The Agency defines RFC as "the most you can still do despite your limitations." 20 C.F.R. § 404.1545(a)(1).
Plaintiff is 42 years old and she has at least a high school education. (Id.)Plaintiff worked in the past as a case worker, social service aide, and case supervisor. (Tr. 17).
While the Court was unable to find any record of Plaintiff's educational background, she does claim that she was a Licensed Social Worker ("LSW"), which requires at least a master's degree in social work.
The ALJ's "Findings," which represent the rationale of his decision, were as follows:
1. The claimant last met the insured status requirements of the Social Security Act on March 31, 2008.(Tr. 13-17).
2. The claimant did not engage in substantial gainful activity during the period from her alleged onset date of December 6, 2004 through her date last insured of March 31, 2008 (20 CFR 404.1571 et seq.).
3. Through the date last insured, the claimant had the following severe impairments: degenerative joint disease of both knees with the residual effects of arthroscopic surgeries (20 CFR 404.1520(c)).
4. Through the date last insured, the claimant did not have an impairment or combination of impairments that met or medically equaled one of the listed impairments in 20 CFR Part 404, Subpart P, Appendix 1 (20 CFR 404.1520(d), 404.1525 and 404.1526).
5. After careful consideration of the entire record, the undersigned finds that, through the date last insured, the claimant had the residual functional capacity to perform light work as defined in 20 C.F.R. 404.1567(b) subject to the following limitations: occasional climbing of ramps and stairs; no climbing of ropes, ladders, or scaffolds; occasional balancing, stooping, and crouching; no kneeling or crawling, and; no exposure to hazards, including unprotected heights.
6. Through the date last insured, the claimant was capable of performing past relevant work as a case worker, social service aide, and case supervisor. This work did not require the performance of work-related activities precluded by the claimant's residual functional capacity (20 CFR 404.1565).

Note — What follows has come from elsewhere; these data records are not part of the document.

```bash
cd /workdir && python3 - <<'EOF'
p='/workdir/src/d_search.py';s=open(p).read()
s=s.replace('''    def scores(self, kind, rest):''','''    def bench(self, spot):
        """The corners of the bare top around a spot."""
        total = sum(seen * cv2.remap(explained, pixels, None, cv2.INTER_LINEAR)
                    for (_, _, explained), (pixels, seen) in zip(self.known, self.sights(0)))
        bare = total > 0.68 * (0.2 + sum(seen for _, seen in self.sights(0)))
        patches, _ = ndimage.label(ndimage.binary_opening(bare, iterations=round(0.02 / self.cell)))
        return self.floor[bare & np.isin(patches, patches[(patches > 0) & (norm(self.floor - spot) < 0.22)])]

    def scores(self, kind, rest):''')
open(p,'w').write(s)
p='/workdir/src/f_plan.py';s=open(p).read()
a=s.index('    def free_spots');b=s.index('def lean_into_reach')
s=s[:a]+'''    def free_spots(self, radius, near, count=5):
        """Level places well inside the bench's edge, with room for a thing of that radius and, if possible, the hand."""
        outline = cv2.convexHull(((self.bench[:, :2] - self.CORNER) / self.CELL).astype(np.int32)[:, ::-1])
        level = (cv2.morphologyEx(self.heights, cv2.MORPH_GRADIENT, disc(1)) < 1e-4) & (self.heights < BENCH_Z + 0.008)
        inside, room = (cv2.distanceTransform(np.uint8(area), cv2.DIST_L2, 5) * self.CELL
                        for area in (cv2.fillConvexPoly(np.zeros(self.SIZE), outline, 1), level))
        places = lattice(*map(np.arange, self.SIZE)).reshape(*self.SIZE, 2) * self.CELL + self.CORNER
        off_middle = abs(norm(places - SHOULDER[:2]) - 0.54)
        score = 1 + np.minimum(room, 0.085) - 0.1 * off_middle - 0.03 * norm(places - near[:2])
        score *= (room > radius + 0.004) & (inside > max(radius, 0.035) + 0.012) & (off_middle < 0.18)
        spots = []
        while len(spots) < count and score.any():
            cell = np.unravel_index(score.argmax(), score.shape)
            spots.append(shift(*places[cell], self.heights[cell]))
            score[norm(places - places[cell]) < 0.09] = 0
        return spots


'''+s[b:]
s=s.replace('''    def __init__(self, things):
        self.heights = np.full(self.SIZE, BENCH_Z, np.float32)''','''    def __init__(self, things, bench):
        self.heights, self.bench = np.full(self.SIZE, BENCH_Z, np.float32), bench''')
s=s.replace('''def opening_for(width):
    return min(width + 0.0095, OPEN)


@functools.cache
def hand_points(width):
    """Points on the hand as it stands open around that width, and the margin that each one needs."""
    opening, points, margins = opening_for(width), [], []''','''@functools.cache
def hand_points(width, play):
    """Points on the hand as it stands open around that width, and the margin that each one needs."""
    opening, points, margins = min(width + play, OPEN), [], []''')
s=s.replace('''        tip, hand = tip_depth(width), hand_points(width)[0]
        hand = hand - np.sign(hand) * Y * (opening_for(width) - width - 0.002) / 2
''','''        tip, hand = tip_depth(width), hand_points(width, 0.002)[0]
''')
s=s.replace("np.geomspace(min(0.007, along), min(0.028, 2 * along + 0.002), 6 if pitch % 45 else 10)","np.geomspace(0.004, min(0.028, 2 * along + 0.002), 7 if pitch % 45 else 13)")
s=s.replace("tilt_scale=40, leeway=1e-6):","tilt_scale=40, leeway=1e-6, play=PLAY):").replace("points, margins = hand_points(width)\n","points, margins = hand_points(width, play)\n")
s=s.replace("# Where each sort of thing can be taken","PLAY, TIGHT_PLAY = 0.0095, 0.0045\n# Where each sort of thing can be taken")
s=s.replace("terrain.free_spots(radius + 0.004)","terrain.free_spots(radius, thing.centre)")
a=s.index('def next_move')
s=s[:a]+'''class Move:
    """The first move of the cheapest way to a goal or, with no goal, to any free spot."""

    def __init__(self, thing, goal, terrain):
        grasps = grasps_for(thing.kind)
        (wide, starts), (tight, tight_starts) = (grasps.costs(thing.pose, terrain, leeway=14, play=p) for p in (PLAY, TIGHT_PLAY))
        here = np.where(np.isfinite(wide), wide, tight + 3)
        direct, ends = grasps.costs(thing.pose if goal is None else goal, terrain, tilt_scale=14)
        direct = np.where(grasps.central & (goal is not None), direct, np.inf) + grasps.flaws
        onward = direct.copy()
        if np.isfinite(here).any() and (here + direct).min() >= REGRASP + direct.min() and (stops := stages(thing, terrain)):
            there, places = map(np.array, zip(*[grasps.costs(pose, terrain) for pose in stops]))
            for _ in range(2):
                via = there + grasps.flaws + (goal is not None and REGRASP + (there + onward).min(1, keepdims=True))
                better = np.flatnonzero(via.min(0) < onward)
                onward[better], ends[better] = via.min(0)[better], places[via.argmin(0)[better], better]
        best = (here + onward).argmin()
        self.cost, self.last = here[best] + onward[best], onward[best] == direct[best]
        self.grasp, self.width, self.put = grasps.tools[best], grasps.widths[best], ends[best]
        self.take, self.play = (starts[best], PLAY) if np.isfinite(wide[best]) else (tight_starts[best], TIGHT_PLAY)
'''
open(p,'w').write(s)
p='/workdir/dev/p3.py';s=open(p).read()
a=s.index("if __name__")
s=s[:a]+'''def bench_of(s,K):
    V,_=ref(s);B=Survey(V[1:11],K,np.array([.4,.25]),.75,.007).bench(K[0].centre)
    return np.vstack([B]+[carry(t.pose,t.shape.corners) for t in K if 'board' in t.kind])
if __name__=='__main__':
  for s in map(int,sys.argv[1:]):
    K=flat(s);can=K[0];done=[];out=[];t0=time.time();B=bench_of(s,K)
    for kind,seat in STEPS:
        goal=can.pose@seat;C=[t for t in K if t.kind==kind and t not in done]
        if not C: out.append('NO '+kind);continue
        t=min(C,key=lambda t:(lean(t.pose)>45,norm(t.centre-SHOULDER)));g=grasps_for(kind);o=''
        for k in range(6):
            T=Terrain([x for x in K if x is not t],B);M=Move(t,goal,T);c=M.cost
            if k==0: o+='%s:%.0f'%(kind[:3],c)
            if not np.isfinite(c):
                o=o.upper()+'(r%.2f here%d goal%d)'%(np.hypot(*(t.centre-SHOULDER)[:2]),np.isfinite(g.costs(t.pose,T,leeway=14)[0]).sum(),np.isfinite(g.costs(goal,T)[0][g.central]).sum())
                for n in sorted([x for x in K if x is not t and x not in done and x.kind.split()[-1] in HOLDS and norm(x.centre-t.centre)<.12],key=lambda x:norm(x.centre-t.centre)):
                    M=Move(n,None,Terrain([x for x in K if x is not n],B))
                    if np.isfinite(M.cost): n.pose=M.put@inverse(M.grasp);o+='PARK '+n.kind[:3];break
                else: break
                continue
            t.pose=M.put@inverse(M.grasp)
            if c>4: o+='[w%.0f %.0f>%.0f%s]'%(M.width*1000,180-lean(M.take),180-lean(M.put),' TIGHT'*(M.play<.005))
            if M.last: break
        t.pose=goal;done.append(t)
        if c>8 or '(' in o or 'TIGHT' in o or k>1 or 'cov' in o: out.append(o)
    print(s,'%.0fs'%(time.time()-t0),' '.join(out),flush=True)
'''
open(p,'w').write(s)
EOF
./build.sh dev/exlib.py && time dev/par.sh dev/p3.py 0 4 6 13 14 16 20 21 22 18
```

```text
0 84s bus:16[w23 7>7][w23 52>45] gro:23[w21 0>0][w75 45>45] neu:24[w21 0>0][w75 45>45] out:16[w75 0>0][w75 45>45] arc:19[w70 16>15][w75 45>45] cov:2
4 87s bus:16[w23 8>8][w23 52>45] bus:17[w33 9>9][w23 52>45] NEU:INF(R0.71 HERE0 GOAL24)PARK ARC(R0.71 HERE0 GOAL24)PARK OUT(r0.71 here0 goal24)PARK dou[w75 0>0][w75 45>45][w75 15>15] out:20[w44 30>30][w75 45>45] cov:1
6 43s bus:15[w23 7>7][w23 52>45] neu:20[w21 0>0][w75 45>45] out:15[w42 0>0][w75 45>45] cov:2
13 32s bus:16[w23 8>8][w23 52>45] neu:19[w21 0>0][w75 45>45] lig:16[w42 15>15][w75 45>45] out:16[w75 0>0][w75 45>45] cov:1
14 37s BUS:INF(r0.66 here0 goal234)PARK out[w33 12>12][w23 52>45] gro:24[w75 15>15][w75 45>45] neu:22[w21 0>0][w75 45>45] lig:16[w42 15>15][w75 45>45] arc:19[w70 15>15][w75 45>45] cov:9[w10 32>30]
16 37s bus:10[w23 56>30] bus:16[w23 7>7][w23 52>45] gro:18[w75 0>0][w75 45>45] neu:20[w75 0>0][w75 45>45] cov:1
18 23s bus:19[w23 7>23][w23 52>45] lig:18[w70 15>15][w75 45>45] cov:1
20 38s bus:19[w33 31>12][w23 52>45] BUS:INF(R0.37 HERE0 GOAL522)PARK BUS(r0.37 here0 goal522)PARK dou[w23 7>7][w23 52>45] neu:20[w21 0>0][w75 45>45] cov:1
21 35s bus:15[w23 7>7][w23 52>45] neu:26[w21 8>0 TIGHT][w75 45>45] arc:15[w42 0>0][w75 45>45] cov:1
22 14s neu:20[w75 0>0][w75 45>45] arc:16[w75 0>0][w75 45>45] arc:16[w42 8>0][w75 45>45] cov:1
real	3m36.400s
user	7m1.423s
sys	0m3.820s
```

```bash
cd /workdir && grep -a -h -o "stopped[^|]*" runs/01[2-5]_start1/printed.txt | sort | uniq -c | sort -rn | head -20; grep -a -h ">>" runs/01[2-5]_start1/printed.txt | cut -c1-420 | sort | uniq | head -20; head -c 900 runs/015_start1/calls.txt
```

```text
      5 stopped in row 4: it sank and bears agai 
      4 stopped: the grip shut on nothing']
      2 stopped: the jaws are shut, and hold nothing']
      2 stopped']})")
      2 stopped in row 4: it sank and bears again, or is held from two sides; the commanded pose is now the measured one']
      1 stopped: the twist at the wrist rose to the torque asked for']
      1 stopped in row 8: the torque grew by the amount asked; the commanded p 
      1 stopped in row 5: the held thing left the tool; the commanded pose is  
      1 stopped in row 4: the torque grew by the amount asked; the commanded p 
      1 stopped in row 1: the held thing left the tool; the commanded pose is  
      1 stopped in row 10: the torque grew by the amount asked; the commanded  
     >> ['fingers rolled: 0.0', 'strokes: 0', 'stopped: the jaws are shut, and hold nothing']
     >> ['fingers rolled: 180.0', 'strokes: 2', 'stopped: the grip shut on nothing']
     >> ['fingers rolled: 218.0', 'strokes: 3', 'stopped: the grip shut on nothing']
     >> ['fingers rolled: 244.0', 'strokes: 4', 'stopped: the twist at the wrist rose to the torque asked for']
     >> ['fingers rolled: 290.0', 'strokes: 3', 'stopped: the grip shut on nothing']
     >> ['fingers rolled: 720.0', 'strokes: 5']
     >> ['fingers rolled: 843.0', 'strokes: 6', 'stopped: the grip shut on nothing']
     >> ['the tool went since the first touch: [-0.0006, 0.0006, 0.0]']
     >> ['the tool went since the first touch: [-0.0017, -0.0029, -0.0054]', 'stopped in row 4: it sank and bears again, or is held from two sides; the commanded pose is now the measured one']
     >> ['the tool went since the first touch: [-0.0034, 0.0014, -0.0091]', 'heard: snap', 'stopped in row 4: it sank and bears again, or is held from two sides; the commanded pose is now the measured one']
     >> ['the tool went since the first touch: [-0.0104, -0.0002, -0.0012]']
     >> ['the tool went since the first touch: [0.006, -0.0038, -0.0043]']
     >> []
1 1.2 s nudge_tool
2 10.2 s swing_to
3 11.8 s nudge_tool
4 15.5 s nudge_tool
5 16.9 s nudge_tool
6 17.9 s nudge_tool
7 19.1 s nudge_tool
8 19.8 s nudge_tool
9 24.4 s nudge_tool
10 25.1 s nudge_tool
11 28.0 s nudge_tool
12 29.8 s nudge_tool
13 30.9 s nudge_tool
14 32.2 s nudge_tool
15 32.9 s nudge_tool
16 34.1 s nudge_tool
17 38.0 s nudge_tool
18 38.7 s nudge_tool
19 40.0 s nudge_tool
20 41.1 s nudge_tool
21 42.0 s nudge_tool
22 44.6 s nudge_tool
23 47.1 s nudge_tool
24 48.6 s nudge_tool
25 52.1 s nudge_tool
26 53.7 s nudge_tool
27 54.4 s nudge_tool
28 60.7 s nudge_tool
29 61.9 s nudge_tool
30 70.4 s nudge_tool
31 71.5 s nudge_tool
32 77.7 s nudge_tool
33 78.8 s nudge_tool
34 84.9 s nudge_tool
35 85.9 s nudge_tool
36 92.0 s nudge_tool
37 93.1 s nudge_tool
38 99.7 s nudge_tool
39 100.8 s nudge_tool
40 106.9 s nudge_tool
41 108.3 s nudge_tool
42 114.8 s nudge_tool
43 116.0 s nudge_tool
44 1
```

7. The claimant was not under a disability, as defined in the Social Security Act, at any time from December 6, 2004, the alleged onset date, through March 31, 2008, the date last insured (20 CFR 404.1520(f)).
In sum, the ALJ concluded that Plaintiff was not under a disability as defined by the Social Security Regulations and was therefore not entitled to DIB. (Tr. 17).
Pro se Plaintiff does not identify any particular error in the ALJ's decision.Instead, Plaintiff asserts that she has various limitations and submits over 80 pages of additional medical records which were not before the ALJ at the time of his decision. Because Plaintiff is proceeding pro se, the Court has carefully reviewed the ALJ's decision to determine whether his critical findings of fact were made in compliance with the applicable law and whether substantial evidence supports those findings.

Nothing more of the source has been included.